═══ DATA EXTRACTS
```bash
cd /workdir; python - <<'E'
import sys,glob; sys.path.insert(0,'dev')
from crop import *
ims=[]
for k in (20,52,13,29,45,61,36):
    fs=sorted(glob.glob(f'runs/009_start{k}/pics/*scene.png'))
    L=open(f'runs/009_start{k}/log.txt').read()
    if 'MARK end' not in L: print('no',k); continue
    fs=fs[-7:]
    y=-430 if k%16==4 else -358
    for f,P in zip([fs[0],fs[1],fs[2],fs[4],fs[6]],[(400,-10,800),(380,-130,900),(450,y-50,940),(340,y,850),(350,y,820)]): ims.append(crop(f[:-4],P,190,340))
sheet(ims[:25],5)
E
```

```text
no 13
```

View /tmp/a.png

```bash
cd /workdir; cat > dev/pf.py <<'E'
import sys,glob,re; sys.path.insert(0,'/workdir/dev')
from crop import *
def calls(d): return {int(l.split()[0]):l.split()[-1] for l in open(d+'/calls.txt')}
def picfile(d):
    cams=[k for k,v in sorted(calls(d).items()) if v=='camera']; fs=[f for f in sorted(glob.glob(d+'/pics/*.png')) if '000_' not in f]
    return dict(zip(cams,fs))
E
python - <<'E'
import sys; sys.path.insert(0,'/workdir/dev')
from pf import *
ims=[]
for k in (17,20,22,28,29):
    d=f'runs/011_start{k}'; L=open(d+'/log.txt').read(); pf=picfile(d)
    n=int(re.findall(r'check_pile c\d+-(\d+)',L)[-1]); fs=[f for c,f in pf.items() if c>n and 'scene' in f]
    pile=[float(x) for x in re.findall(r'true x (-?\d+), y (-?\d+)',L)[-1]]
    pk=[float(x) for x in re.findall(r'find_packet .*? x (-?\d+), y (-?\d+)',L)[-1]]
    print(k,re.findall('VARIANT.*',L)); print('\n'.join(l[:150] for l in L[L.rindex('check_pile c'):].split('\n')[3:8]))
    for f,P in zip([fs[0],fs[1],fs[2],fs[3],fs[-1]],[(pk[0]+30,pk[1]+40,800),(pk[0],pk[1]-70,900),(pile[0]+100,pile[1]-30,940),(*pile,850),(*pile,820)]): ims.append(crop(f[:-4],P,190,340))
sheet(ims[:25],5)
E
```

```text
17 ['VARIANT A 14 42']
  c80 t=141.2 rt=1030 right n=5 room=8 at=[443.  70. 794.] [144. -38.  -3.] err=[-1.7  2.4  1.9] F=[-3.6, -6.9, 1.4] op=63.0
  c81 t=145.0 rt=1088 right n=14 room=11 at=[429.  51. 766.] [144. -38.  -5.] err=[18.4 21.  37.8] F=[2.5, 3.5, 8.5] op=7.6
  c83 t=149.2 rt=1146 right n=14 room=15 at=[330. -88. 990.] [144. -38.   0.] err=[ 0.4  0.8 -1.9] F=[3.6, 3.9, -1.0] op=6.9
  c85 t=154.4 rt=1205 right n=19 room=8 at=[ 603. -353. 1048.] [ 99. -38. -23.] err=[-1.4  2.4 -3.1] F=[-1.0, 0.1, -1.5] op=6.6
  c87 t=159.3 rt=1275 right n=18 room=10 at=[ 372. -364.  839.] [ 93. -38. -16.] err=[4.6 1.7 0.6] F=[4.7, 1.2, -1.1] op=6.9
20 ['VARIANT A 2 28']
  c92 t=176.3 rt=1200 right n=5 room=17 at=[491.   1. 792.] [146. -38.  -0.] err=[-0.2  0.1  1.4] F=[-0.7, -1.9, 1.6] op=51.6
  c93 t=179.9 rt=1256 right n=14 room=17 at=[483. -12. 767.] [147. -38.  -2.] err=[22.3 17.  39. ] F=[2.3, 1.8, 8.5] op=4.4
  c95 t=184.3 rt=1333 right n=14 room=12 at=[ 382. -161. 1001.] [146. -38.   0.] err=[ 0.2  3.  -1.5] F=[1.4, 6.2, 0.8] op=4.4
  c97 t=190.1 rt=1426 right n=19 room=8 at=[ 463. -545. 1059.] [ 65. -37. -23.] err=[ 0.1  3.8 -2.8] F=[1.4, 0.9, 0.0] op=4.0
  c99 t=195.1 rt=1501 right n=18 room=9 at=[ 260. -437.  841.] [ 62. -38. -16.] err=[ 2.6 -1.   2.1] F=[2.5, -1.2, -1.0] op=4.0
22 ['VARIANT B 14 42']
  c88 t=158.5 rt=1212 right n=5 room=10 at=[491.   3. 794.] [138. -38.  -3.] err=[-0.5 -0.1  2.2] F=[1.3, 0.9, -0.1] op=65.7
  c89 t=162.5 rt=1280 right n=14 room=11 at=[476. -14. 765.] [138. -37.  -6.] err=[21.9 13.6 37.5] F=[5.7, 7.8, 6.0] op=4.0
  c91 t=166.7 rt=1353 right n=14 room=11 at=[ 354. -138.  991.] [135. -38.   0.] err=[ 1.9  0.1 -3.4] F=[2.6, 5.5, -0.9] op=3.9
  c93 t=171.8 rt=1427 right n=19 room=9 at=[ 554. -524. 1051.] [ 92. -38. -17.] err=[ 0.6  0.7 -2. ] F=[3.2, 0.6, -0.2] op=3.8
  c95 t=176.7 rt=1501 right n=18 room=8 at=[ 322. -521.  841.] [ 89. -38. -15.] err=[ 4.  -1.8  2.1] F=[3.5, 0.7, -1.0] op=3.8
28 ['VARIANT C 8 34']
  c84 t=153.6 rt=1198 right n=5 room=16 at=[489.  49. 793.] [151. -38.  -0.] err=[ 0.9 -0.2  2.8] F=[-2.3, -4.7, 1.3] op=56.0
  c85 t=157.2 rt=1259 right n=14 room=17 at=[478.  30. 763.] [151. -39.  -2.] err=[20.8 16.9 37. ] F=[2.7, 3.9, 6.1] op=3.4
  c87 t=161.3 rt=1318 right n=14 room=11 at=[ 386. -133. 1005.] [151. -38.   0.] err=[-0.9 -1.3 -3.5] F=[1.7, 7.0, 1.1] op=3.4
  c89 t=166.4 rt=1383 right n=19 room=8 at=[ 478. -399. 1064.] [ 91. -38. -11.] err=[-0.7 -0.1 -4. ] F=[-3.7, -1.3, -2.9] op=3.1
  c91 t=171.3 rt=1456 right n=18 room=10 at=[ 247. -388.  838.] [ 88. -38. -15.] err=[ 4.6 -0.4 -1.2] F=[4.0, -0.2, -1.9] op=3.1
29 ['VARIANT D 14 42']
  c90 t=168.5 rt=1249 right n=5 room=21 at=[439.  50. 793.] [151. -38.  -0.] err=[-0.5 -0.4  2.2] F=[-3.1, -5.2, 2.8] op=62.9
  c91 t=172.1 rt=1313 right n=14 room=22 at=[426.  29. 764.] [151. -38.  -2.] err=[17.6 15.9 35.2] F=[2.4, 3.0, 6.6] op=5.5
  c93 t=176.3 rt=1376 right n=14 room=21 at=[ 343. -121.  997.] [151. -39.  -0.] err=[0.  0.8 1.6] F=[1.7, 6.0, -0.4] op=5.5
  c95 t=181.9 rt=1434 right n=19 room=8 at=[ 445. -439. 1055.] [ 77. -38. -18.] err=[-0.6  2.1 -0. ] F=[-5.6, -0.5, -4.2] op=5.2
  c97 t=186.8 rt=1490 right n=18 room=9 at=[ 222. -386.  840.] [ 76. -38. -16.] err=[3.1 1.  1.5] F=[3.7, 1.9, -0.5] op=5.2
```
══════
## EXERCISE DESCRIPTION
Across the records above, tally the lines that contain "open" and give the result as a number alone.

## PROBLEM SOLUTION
3